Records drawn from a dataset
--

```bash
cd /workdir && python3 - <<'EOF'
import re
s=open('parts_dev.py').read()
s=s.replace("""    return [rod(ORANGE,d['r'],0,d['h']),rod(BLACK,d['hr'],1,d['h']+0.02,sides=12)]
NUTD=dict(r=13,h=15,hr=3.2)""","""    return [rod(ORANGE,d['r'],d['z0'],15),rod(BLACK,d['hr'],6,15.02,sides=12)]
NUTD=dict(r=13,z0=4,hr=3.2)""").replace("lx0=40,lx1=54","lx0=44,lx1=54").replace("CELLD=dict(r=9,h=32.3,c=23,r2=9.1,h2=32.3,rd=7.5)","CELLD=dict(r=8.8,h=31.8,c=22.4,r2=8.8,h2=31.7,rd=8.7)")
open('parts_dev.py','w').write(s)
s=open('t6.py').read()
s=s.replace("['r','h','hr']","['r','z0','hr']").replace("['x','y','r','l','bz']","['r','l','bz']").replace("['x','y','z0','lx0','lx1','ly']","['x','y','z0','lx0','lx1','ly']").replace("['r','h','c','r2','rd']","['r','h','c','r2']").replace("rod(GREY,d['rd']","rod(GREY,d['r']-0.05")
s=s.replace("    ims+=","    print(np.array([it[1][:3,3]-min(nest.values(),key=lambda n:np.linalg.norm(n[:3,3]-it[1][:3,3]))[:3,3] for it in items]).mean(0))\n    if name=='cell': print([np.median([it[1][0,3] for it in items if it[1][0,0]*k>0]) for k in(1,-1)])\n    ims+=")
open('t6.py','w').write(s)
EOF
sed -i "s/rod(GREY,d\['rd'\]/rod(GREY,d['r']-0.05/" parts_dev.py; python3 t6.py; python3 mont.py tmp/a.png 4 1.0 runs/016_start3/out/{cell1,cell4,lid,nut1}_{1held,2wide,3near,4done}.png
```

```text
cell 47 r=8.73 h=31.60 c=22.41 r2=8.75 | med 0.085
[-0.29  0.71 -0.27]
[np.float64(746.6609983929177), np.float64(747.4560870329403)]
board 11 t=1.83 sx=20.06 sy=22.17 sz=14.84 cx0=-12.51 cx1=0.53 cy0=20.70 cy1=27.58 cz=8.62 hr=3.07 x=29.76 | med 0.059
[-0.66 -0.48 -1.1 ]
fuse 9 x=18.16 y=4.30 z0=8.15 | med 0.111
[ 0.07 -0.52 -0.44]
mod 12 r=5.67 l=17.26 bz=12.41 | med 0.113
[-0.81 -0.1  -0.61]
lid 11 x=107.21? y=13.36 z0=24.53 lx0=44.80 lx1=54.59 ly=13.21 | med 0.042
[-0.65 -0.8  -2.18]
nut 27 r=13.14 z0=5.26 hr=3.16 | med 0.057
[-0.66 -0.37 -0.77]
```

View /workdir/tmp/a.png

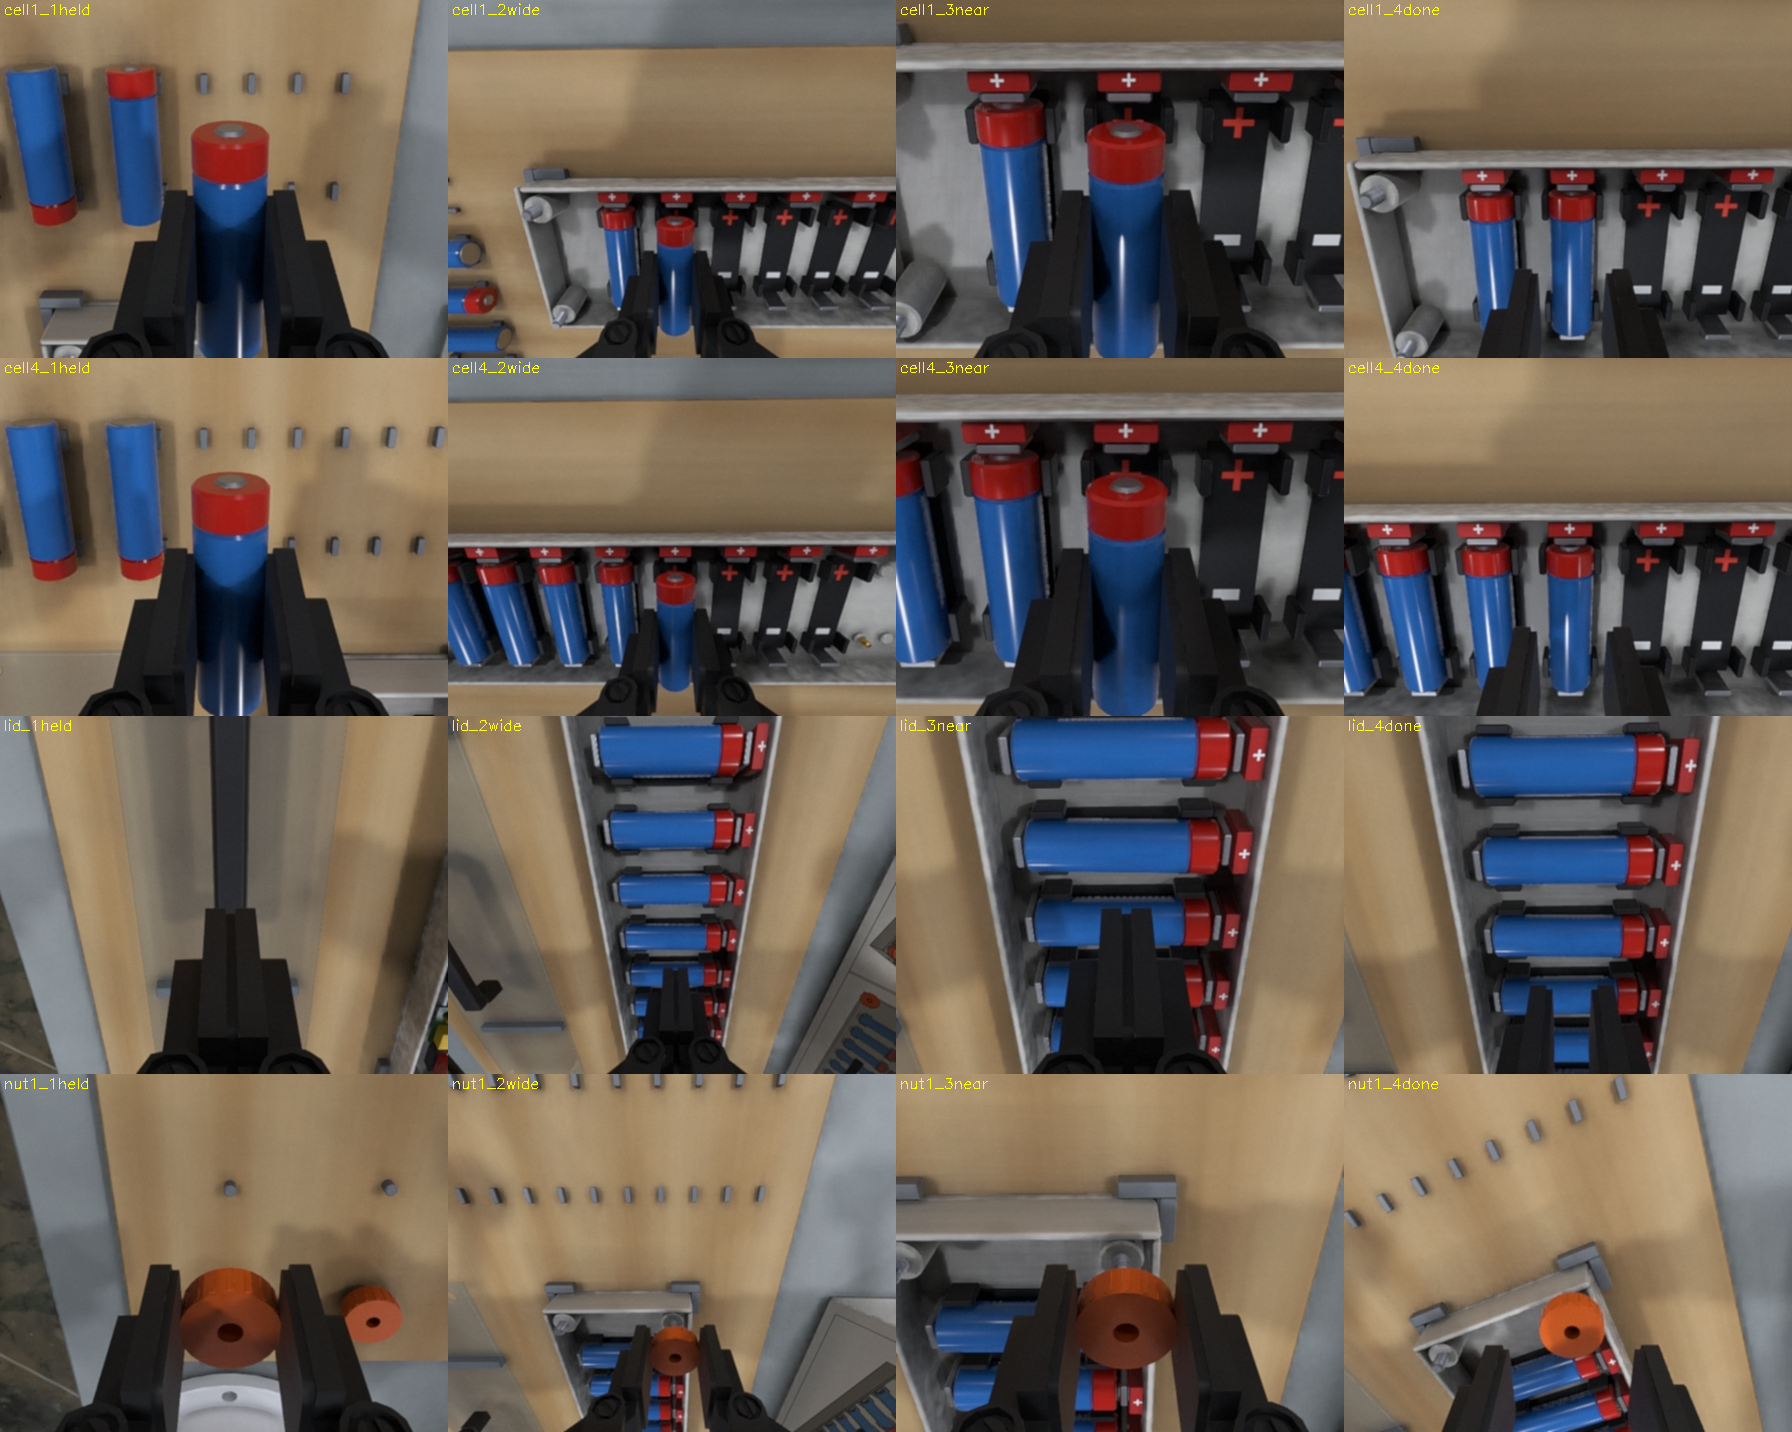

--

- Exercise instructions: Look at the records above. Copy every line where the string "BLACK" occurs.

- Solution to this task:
s=s.replace("""    return [rod(ORANGE,d['r'],0,d['h']),rod(BLACK,d['hr'],1,d['h']+0.02,sides=12)]
NUTD=dict(r=13,h=15,hr=3.2)""","""    return [rod(ORANGE,d['r'],d['z0'],15),rod(BLACK,d['hr'],6,15.02,sides=12)]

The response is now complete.